Имель почувствовал, как у него с души упал камень. Первая часть его миссии, судя по всему, оказалась успешной. Остальное будет проще.

– Да. У нас есть маленькое суденышко, быстрое и с хорошей командой, укрытое в бухте примерно в тридцати милях отсюда. Если мы доберемся до него, то, я думаю, сможем прорваться через любой заслон, выставленный Союзом. Лартроксианцы никогда не были хорошими моряками.

– Наша кавалерия весьма хороша, – проворчал Арбас, в котором проснулось что-то вроде патриотизма.

– Это правда,– признал Имель.– И в этом заключается главная опасность для нас. У них есть верховые патрули, которые кишат на дорогах и горных тропах, так что нам надо либо проскользнуть мимо них, либо сражаться с ними. К счастью, интерес властей к тебе, Кейн, вроде бы поутих, и у нас будет меньше проблем, чем, скажем, два месяца назад.

– Да. Я знаю про эти дурацкие патрули. И ждал, когда они умерят свою активность, – сказал Кейн. – Есть определенные преимущества в том, чтобы подождать…

– Боюсь, сейчас у нас нет времени ждать. Мы и так испытывали удачу, ожидая так долго. Если корабль обнаружат, все пропало. Мы должны отправиться не позднее завтрашней ночи.

– Сколько у тебя людей?

– Семь – нет, шесть, – поправился Имель.

– Что ж, этого достаточно, чтобы выдержать бой, хотя многовато, чтобы незаметно проскользнуть мимо крупного дозора. – Кейн задумчиво потер бороду. – Поедешь с нами, Арбас?

– Нет уж, спасибо, – ответил убийца. – Мое занятие дает мне достаточно и прибыли, и развлечений. Заговоры в таких масштабах меня не привлекают.

Они провели еще час, улаживая детали и обмениваясь забавными историями над кувшином вина, и Имель начал склоняться к мысли, что Кейн может быть даже приятным, если не смотреть ему в глаза. Этот человек был загадкой: огромный, невероятно сильный, закаленный воин; тем не менее он не был простоватым варваром, а, напротив, человеком немалого ума, чьи познания во всех областях, которых касалась беседа, были весьма обширны.

Наконец, когда гроза немного утихла, Арбас и Имель выскользнули наружу и осторожно направились по скользкому от дождя уступу в обратный путь. Они уже почти миновали гробницы, когда в свете фонаря они заметили что-то светлое, движущееся по направлению к ним.

– Осторожно! – прошипел Арбас и выхватил меч. Имель сделал то же самое, надеясь, что им придется иметь дело всего лишь с солдатами.

Арбас сорвал щиток с фонаря. Внезапно светлый предмет упал с хлюпающим звуком. Еле видимые в неверном свете тощие существа с чешуйчатой кожей припали к земле и заворчали, а затем поспешили в темноту. Призраки растворились в ночи, хотя время от времени вдалеке от фонаря можно было увидеть пару светящихся глаз.
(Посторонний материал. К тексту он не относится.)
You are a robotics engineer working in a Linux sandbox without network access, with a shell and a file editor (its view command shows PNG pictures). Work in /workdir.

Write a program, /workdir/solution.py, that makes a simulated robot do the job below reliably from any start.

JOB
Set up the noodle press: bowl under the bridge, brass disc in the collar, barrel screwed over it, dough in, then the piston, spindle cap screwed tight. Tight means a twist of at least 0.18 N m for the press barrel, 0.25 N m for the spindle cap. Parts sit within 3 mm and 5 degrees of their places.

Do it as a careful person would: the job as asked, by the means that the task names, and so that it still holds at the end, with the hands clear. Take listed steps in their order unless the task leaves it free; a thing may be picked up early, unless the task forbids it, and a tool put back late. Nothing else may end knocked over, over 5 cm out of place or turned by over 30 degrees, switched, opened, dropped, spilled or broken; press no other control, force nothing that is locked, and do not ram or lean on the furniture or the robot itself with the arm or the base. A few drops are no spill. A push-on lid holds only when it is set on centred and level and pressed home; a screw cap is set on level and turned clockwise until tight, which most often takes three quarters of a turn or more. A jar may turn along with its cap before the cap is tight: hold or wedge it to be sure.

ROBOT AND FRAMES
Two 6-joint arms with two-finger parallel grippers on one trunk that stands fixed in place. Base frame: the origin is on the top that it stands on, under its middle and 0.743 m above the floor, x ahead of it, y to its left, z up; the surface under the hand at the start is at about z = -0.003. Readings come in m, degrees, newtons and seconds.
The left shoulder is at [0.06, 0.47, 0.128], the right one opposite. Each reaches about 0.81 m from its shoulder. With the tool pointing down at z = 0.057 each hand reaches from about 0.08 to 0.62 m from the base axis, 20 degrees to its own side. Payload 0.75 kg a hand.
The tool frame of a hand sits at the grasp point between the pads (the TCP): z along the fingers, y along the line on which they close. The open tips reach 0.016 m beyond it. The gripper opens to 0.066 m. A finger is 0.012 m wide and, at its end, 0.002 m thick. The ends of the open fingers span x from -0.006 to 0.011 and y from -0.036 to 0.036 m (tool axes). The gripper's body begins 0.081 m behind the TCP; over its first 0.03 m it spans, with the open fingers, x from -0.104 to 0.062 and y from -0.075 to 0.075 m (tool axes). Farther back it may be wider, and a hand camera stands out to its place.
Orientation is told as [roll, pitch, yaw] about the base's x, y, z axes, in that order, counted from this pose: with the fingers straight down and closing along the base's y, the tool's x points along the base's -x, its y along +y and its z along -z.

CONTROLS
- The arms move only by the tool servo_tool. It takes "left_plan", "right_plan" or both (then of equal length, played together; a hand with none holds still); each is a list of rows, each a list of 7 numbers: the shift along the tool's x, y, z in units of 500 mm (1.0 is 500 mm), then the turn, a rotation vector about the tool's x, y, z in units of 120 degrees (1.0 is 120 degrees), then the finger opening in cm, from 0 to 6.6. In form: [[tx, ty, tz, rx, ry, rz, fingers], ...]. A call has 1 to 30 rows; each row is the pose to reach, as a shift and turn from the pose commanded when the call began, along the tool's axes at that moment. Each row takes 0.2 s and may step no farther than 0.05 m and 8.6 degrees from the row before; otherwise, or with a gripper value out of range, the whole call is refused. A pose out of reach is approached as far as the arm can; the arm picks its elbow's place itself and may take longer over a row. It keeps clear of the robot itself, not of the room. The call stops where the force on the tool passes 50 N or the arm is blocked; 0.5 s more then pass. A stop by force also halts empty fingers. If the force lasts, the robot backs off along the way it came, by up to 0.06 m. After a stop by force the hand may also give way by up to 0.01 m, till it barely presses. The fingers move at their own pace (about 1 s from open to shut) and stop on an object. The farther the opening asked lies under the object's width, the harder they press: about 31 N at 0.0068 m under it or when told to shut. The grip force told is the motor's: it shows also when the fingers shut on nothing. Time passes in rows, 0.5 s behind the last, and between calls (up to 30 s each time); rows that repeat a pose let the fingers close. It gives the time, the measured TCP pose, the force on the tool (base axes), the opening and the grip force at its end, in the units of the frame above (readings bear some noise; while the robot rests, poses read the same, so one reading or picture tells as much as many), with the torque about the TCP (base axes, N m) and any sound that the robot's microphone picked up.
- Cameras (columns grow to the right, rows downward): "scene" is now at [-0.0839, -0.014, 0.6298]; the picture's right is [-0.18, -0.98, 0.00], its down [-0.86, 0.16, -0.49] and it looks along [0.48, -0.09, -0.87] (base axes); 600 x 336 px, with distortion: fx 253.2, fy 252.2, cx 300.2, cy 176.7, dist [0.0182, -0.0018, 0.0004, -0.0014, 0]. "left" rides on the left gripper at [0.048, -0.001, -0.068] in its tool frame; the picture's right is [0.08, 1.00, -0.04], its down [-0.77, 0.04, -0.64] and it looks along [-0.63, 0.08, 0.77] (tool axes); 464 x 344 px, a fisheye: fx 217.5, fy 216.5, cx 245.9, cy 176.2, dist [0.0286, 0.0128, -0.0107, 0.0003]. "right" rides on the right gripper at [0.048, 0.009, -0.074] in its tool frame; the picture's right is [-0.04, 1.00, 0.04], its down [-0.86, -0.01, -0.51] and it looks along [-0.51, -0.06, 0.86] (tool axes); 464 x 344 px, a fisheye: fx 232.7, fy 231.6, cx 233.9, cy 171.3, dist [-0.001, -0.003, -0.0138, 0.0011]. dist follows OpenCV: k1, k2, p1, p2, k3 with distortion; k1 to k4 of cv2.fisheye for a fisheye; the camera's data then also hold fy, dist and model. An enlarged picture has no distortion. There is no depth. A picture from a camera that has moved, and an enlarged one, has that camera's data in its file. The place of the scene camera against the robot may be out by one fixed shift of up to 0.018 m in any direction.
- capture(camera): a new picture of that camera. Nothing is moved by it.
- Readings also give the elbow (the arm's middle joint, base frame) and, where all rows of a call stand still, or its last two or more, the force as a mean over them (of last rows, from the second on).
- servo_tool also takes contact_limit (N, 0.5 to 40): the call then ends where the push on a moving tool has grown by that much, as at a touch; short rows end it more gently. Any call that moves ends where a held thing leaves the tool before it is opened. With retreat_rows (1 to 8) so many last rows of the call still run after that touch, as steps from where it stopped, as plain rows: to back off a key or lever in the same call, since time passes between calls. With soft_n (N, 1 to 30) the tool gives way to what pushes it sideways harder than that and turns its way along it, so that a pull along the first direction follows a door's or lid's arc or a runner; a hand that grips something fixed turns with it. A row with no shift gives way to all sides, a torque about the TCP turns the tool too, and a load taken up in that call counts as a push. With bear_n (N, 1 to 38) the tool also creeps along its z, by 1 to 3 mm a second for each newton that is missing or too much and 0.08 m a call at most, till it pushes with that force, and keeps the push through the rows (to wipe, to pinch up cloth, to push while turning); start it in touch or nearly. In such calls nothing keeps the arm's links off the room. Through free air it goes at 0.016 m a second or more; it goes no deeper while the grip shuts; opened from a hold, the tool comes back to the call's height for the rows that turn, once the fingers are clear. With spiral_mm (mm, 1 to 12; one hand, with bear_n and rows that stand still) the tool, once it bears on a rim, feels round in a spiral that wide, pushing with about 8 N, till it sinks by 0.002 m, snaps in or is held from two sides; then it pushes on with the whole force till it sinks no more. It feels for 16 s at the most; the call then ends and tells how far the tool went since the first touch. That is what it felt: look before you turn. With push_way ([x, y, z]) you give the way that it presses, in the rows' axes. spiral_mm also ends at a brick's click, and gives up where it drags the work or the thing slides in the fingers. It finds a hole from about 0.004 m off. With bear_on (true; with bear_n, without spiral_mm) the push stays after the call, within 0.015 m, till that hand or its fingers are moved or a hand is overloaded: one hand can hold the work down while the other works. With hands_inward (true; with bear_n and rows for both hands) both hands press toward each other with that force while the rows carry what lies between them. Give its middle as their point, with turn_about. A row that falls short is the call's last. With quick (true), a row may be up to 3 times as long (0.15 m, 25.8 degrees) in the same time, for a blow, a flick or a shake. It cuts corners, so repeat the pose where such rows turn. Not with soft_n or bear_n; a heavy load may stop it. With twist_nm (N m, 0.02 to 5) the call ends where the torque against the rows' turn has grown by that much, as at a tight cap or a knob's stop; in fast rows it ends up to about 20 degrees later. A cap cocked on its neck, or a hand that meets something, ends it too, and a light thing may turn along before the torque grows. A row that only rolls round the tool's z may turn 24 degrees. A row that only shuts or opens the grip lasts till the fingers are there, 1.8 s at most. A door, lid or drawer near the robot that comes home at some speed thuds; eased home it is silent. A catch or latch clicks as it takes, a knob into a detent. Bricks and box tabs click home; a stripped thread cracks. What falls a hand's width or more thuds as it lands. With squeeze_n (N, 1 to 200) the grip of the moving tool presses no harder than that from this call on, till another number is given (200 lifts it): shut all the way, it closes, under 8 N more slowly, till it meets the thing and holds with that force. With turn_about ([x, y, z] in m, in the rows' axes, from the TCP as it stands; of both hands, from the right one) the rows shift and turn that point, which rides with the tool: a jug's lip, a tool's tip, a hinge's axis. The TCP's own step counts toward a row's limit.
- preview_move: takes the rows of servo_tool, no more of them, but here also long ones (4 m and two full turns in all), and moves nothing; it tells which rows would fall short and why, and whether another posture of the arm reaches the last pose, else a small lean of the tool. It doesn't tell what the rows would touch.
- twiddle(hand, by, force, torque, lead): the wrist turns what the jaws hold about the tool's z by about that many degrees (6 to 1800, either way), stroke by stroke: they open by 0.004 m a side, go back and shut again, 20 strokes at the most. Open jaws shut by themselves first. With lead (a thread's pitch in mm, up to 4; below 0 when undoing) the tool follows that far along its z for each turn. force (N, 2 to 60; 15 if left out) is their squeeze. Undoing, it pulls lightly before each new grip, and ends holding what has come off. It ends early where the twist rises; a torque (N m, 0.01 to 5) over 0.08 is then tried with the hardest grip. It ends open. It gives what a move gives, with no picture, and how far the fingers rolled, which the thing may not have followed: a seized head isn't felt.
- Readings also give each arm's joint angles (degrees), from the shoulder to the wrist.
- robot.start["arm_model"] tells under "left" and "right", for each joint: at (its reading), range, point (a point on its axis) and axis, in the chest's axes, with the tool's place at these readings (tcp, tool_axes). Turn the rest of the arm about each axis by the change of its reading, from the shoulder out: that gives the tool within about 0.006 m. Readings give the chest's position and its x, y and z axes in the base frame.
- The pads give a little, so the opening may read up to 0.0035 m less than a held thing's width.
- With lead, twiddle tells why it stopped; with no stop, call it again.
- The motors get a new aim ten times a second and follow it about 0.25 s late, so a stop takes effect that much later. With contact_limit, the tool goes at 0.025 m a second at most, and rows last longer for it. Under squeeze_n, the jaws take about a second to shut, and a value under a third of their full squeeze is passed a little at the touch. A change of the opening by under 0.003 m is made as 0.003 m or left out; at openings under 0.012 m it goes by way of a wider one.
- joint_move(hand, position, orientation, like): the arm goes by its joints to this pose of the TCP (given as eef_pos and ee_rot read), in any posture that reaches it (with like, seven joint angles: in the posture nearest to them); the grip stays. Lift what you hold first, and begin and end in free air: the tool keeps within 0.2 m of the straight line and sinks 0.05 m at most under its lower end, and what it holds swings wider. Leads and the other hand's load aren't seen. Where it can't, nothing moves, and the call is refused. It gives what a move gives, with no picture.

Крадучись, двое мужчин приблизились к неподвижному предмету, и на Имеля внезапно нахлынула тошнота. Это был телохранитель, который следовал за ним и был убит Кейном. Загадка его присутствия здесь прояснилась при первом же взгляде. Его тело было частично съедено, мясистые части лица, рук и ног отгрызены. Внутренности свисали с уступа.

– Упыри! – выругался Арбас– Это упыри несли его в свою нору, чтобы выдержать до нужного состояния! – Он напряженно вглядывался в тени. – Ладно, будем надеяться, что пожиратели падали не осмелятся напасть на двух вооруженных мужчин с фонарем!

– Упыри! – эхом отозвался Имель. – Что это за человек, раз он выбрал своим убежищем населенные упырями гробницы!